The Streams Project is an effort by VT EPSCoR to collect long-term, high-quality data on streams in the Lake Champlain
basin and beyond. These data are used in combination with many existing data sets in a Complex Systems Modeling effort
to understand how the watershed works and to find solutions to the pollution in our waterways.
- How is it done?
The Project sponsors and coordinates high school students, teachers, undergraduates, and faculty to research the
relationships among land use patterns, precipitation, and stream water quality. Participants collect year-round data
on indicators of water quality - phosphorus, macroinvertebrates and bacteria - in streams. These data are entered online
and available for use by the students, EPSCoR researchers and others.
All participants attend a one-week training session led by University of Vermont and Saint Michael's College each June.

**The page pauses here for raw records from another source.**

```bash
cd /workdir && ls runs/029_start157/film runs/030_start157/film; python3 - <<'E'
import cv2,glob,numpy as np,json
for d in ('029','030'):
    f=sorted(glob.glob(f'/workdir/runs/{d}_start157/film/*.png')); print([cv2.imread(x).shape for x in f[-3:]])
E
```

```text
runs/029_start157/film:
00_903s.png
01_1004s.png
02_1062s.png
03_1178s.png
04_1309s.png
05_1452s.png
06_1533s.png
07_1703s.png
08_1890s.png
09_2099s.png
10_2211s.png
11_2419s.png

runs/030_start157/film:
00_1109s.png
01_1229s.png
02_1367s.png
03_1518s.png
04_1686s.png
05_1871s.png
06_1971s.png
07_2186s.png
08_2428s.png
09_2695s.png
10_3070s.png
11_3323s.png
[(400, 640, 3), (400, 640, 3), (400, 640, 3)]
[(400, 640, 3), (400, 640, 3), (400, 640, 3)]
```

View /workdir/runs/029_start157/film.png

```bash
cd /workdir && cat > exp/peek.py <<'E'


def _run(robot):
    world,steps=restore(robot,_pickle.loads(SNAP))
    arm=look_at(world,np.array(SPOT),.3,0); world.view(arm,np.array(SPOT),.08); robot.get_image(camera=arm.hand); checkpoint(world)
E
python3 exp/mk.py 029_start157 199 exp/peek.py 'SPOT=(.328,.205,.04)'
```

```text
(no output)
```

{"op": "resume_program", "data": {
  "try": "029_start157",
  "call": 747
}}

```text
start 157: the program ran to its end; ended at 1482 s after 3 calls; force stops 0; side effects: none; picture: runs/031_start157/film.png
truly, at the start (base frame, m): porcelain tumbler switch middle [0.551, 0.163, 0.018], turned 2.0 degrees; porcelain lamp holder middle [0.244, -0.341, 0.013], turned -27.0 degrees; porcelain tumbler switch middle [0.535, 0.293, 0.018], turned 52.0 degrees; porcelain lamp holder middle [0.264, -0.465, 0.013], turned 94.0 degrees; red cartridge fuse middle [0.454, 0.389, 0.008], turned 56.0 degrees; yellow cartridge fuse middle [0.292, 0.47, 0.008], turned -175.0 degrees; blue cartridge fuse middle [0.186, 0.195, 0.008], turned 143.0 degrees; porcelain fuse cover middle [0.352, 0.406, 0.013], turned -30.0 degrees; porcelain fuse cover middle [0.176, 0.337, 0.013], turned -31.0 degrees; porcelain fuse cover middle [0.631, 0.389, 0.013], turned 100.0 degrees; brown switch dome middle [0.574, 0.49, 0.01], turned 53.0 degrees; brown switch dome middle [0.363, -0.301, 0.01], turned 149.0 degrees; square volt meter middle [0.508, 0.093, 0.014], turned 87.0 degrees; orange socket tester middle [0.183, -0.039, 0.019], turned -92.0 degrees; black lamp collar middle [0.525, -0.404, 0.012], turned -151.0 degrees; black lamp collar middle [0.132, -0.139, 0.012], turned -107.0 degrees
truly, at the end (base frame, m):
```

Thereafter, they work regularly with mentors and staff to carry out their research and may attend additional training workshops
throughout the academic year. Each spring, participants convene at a symposium to present their research.
- Importance
Many efforts have documented the rise in phosphorus, bacterial and other pollution entering the lake and their effects
on water quality, but a means of combining all these data in order to find strategic solutions to the pollution problems
is badly needed. Our Complex Systems Modeling effort builds the technological capacity needed to address the complex issues
threatening Lake Champlain. The Streams Project provides valuable data to this effort while training members of our future
workforce on how to tackle these types of problems.
- Outcome
The outcomes of these efforts are many - we build the capacity of Complex Systems Modeling techniques to address complex
problems that affect Vermont; we create a watershed-wide stream water dataset; students around the state get an educational
and hands-on experience of Lake Champlain and its tributaries; and we help to build a community focused on keeping our watershed
healthy.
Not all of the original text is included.